Family and her colleagues asked 10 volunteers to come into the lab twice and complete a picture-naming task. In one session, participants received a dose of LSD, while in the other they got a placebo. The dose of LSD was enough to cause psychedelic effects without producing a full tripping experience and the so-called ego-dissolution, Family said.

When under the influence of LSD, the participant made more errors than when they were given placebo. But not just any errors. “They weren’t fumbling around looking for words,” Family said. Instead, they would sometimes name the items in the pictures using words with similar meaning. Such errors, which in a way resemble Freudian slips, could be useful to researchers for understanding the different automatic processes involved in expressing thoughts via words, Family said.

The researchers also observed that people on LSD seem to monitor their speech less closely than normal.
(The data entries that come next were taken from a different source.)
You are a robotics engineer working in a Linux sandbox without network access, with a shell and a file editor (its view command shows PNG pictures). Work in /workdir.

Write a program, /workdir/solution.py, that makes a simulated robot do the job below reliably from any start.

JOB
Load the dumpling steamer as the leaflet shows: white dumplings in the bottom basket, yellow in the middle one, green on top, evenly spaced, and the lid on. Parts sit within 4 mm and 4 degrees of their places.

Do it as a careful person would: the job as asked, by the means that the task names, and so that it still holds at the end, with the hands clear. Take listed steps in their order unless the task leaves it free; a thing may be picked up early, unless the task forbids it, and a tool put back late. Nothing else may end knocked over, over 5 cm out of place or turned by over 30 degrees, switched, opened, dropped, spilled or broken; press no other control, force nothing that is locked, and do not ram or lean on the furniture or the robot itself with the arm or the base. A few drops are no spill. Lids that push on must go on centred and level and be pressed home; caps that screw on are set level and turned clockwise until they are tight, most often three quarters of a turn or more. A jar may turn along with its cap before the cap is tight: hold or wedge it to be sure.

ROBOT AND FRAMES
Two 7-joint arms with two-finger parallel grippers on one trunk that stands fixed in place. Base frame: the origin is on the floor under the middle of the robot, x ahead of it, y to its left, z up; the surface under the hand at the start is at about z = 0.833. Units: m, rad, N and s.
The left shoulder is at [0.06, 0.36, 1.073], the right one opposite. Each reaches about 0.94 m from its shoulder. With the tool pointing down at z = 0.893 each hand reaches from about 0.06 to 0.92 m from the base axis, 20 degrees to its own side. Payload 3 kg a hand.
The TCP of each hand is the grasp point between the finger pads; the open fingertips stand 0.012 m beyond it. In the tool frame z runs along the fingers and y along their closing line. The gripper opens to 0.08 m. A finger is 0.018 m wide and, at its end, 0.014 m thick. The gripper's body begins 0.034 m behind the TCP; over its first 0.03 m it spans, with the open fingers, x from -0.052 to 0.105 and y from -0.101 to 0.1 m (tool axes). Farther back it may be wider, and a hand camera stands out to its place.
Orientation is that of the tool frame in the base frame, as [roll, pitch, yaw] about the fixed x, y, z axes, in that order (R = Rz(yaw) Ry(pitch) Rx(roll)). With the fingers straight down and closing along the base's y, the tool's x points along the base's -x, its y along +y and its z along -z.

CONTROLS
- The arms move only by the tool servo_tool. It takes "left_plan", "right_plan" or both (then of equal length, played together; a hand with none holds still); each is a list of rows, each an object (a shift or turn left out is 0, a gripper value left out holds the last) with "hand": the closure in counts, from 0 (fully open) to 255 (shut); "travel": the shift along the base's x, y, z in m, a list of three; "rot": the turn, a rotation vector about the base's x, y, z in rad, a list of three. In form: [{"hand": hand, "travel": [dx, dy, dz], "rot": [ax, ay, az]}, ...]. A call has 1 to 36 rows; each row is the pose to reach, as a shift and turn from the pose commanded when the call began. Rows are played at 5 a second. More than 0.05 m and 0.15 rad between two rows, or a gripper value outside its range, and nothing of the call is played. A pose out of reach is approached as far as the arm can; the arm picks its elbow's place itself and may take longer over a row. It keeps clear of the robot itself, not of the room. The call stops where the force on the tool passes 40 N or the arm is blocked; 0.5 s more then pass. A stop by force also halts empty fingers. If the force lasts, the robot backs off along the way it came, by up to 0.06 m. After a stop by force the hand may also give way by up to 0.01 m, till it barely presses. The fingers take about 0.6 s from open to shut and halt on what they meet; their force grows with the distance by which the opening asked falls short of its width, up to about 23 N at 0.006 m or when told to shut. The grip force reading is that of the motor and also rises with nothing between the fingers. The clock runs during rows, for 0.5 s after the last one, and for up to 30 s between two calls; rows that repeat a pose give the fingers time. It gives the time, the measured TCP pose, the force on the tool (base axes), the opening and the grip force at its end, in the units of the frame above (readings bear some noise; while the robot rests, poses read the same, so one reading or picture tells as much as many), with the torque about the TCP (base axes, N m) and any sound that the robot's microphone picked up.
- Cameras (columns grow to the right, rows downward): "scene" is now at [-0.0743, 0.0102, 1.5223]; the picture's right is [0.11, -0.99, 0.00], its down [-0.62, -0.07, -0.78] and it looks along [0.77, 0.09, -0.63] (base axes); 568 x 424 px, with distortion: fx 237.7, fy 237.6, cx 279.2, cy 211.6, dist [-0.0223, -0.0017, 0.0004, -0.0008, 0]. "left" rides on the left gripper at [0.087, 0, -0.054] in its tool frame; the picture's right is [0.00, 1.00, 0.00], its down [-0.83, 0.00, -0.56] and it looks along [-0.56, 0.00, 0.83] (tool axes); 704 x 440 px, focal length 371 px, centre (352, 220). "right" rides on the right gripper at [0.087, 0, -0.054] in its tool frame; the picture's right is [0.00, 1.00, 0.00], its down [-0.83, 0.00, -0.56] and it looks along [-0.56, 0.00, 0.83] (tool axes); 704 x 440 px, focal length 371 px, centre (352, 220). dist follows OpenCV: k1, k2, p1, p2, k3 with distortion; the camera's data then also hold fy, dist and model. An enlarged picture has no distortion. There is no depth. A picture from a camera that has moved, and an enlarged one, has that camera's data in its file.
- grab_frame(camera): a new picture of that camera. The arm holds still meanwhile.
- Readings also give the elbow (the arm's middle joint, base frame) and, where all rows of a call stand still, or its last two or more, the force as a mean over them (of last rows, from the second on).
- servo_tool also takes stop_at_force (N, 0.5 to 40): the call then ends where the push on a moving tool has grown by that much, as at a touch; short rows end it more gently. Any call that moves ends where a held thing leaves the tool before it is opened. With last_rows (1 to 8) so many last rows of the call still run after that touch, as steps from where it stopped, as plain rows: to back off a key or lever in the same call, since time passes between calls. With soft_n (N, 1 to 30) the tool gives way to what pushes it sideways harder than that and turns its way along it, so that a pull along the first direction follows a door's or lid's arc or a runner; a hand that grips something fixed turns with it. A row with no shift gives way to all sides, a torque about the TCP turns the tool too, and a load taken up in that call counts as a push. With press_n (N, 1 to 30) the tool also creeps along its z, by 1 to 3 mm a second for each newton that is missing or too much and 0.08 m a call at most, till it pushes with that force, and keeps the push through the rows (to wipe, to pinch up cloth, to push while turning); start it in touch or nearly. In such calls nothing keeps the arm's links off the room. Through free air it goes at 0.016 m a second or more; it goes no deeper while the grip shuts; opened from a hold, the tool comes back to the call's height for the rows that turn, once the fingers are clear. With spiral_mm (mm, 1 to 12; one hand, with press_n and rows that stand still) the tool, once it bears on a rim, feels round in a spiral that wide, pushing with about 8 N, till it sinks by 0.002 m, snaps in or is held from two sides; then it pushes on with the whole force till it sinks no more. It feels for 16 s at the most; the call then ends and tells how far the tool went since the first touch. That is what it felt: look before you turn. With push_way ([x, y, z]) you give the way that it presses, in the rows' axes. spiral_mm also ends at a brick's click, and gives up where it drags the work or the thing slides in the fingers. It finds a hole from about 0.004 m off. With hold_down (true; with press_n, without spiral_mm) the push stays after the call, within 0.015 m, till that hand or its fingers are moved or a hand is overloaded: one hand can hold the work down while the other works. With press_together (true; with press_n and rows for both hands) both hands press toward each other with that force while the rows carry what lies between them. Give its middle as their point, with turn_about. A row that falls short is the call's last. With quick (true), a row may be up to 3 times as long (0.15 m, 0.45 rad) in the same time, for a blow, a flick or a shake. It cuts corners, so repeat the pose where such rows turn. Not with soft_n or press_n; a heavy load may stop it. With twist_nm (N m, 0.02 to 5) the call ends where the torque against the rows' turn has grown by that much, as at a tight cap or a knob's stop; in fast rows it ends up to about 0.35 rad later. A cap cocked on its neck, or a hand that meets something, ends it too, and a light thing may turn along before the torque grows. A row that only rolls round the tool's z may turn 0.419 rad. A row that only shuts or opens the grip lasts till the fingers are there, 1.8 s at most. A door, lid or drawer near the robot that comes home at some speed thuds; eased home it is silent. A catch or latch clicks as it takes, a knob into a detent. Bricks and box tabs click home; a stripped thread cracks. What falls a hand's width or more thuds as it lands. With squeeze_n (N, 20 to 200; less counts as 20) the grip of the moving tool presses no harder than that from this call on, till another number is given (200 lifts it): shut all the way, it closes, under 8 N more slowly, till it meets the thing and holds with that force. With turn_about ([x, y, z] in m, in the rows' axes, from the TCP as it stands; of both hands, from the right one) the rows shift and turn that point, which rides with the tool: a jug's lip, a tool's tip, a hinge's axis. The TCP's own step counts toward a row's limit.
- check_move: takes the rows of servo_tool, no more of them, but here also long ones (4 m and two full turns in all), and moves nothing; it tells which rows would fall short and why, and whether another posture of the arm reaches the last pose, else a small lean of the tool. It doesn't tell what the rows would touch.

Often, we might start our answer with a wrong word, but quickly change it midway ― for example saying “trous ... shirt!” On LSD, however, people seemed more prone to making such errors without correcting themselves.

“They seemed to let errors slip by and not catch them before they were out there, Family said.

It may be that LSD reduces self-monitoring. But it’s also possible that it may have been difficult for the participants to focus on the boring picture-naming task while tripping, the researchers said. One participant, for example, told the researchers that “sometimes I’ll feel a bit slow because my brain has been off somewhere else.” Another said: “I was actually having a little experiment of how much I can think of other things while doing the task.”

Family plans to use an EEG (electroencephalogram) in a followup study to monitor the brain activity of participants, even when they are not fully focused on the task.